Néstor Montelongo

Personal information
- Full name: Néstor Mario Montelongo
- Date of birth: 20 February 1955
- Place of birth: Montevideo, Uruguay
- Date of death: 10 May 2021 (aged 66)
- Position(s): Right back, striker

Senior career*
- Years: Team / Apps / (Gls)
- 1973–1978: Colón
- 1979–1981: Montevideo Wanderers
- 1982–1984: Peñarol
- 1985–1986: Nacional
- 1986–1987: Racing
- Bella Vista

International career
- 1979–1985: Uruguay / 36 / (0)

Medal record
Representing Uruguay
Copa América
| Winner | 1983 |  |
CONMEBOL–UEFA Cup of Champions
| Runner-up | 1985 France |  |

= Néstor Montelongo =

Uruguayan footballer (1955–2021)

Néstor Mario Montelongo (20 February 1955 – 10 May 2021) was an Uruguayan footballer who played as a right back and striker.

==Career==
Born in Montevideo, Montelongo played club football for Colón, Montevideo Wanderers, Peñarol, Nacional, Racing and Bella Vista.
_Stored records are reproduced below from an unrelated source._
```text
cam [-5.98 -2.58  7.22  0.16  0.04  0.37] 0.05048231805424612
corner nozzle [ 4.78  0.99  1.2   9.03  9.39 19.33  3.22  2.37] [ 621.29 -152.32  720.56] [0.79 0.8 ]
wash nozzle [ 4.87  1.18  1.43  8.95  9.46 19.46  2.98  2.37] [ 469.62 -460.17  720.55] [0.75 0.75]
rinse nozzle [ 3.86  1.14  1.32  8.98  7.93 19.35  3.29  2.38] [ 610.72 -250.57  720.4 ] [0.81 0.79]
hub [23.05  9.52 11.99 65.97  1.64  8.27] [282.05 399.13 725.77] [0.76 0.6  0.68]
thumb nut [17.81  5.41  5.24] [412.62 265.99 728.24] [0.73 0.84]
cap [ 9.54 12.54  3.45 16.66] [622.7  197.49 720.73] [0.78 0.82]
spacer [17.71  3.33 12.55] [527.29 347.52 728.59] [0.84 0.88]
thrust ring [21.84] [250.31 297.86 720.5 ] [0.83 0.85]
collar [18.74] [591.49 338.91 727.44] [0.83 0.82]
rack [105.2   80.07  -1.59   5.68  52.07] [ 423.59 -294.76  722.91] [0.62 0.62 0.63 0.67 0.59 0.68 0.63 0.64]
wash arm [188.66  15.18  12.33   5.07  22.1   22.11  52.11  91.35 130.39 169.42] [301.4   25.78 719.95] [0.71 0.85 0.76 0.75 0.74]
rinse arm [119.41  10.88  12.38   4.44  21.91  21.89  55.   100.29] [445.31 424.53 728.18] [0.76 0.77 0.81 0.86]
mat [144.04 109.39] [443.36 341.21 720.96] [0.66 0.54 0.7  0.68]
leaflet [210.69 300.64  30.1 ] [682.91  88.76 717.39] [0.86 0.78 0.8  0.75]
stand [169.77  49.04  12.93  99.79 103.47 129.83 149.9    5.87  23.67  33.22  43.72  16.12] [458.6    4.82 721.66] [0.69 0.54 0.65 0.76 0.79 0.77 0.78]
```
He began his career as a striker, before being converted to a right back with Wanderers.

He also earned 36 caps for the Uruguay national team between 1979 and 1985, winning the 1983 Copa América.

==Personal life==
After returning to Uruguay from Argentina, he set up a textiles business.

He died on 10 May 2021, aged 66.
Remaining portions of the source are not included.